We retreated for a moment while we braced ourselves. Frontinus gagged hoarsely. ‘Did you finish him yourself?'
I shook my head. ‘Not my privilege.'
‘Murder?'
‘Discreet execution – avoids an inconvenient trial.'
‘What had he done?'
‘Treason. Why do you think I'm involving the Praetorians?' The Praetorians were the élite Palace Guard.
‘Why the secrecy? Why not make him an example?'
‘Because officially our new Emperor was greeted with universal acclaim. So plots against Vespasian Caesar don't occur!'
Frontinus scoffed caustically.
Rome was full of men plotting, though most of them failed. The stand against fate which this one had taken had been cleverer than most, but he now lay stretched out on a dusty floor beside a blackened patch of his own dried blood. Several fellow conspirators had fled from Rome without stopping to pack spare tunics or a wine flask for the journey. At least one was dead – found strangled in a cell at the grim Mamertine prison. Meanwhile Vespasian and his two sons had been received in Rome with an unconditional welcome, and were settling down to reconstruct the Empire after two years of horrendous civil war. Everything, apparently, was under control.

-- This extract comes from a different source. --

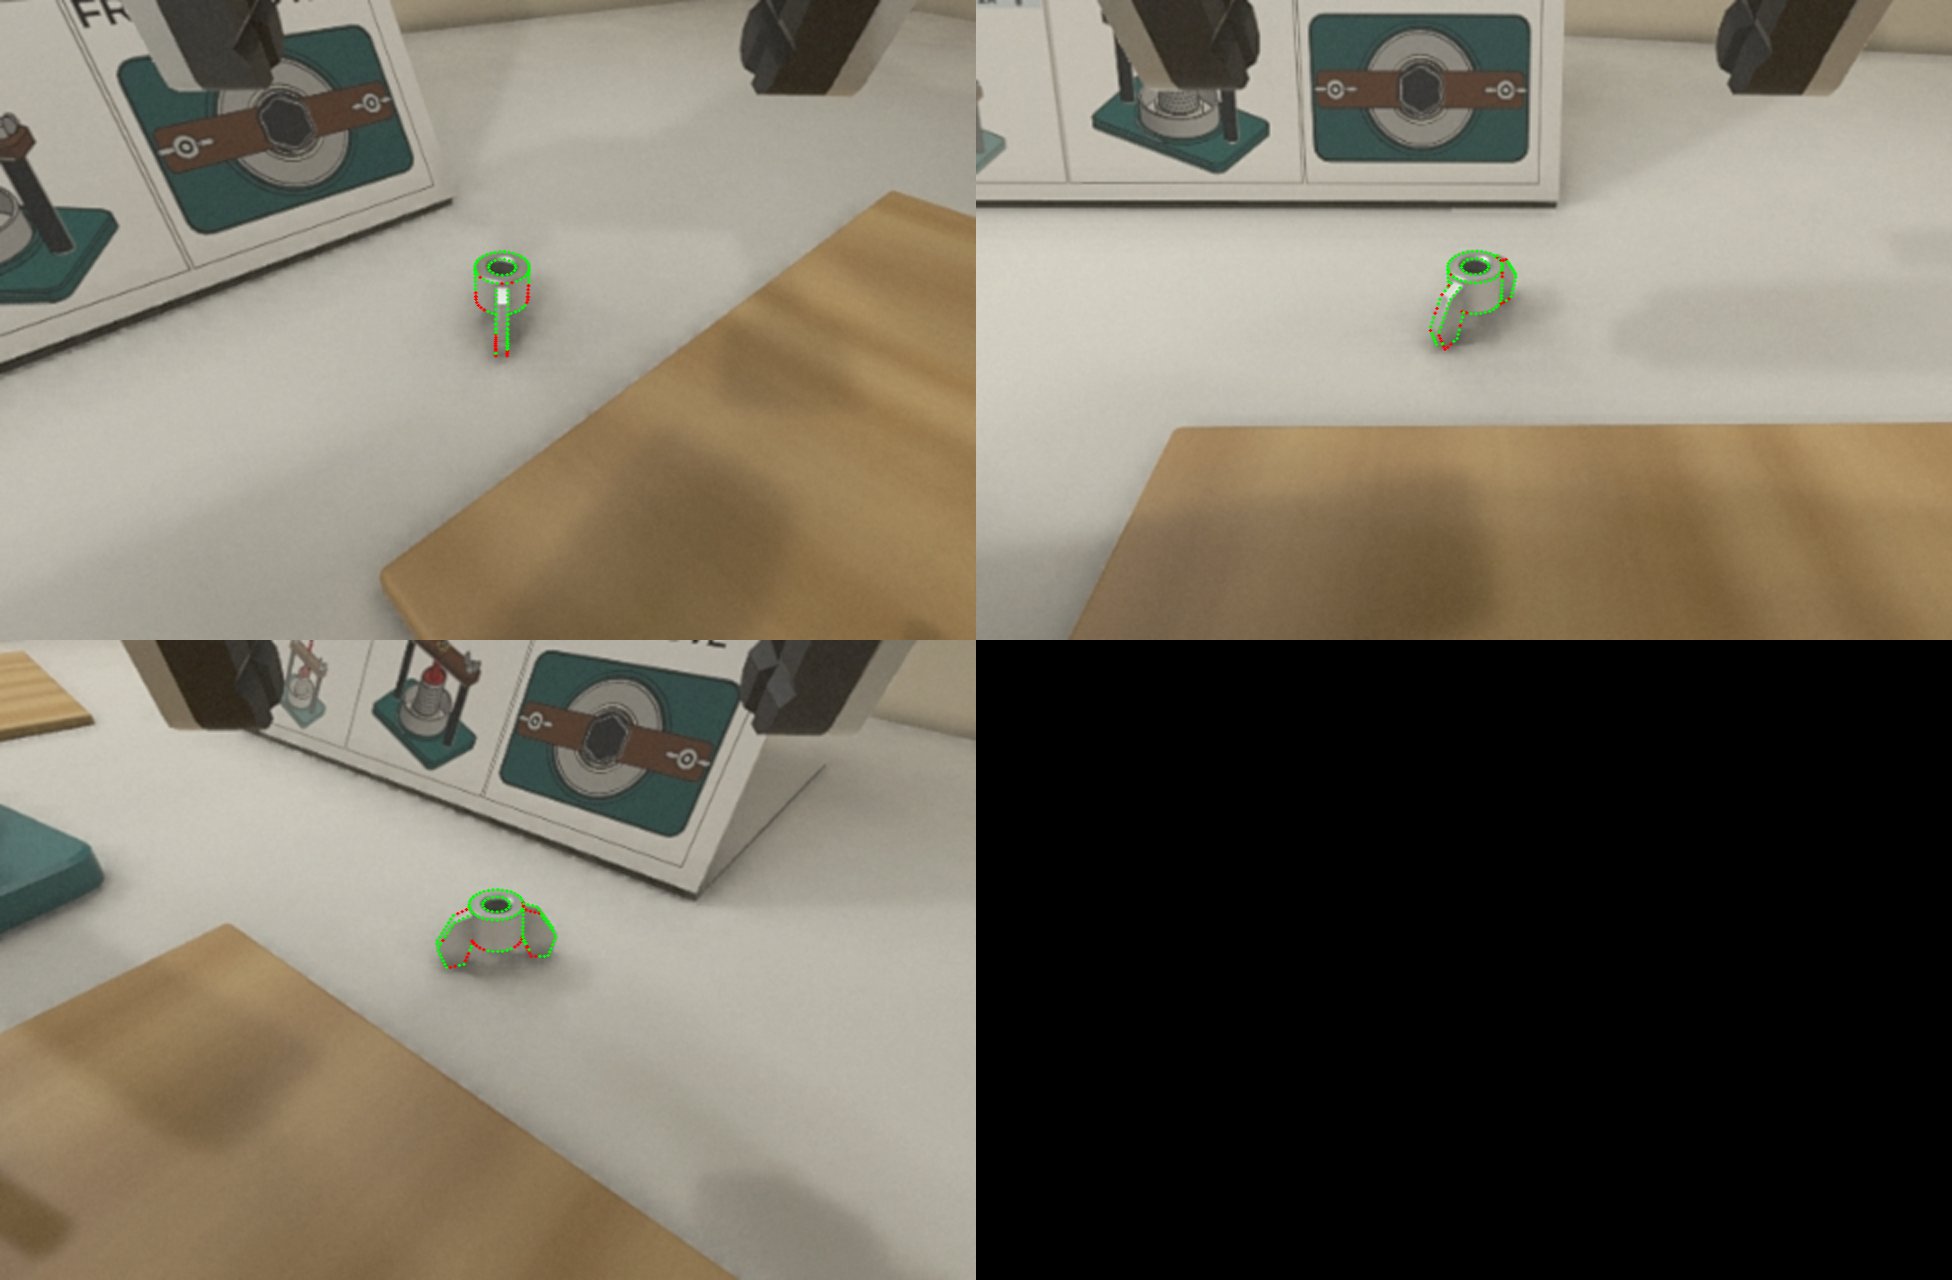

The plot had been extinguished; all that remained was the disposal of its festering evidence. Allowing this man's family to hold the normal public funeral with a procession through the streets, flute music, and hired mourners prancing around dressed as his famous ancestors had struck the suave Palace secretaries as a poor way to keep a failed conspiracy quiet. So they ordered a minor functionary to arrange a tactful errand boy; this clerk sent for me. I had a large family who relied on me and a violent landlord whose rent stood several weeks in arrears; for flunkeys with unorthodox burials to arrange I was easy prey.
‘Well, standing here won't shift him—'
I hauled away the covering, exposing the body full length.
The corpse lay just as it had fallen, yet hideously different. We could sense how its innards were collapsing while maggots seethed within. I dared not look at the face.
‘Jupiter, Falco; this bastard was middle-class!' Frontinus looked troubled. ‘You ought to know, no middle-ranker passes on without an announcement in the Daily Gazette to warn the gods in Hades that the shade of an eminent person is expecting the best seat in Charon's ferryboat—'
He was right. If a body came to light wearing clothing with the narrow purple bands of a Roman knight, busy officials would insist on knowing whose son or father this worthy specimen had been.
‘Let's hope he's not modest,' I agreed quietly. ‘He'll have to be undressed…'
Julius Frontinus muttered my brother's rude word again.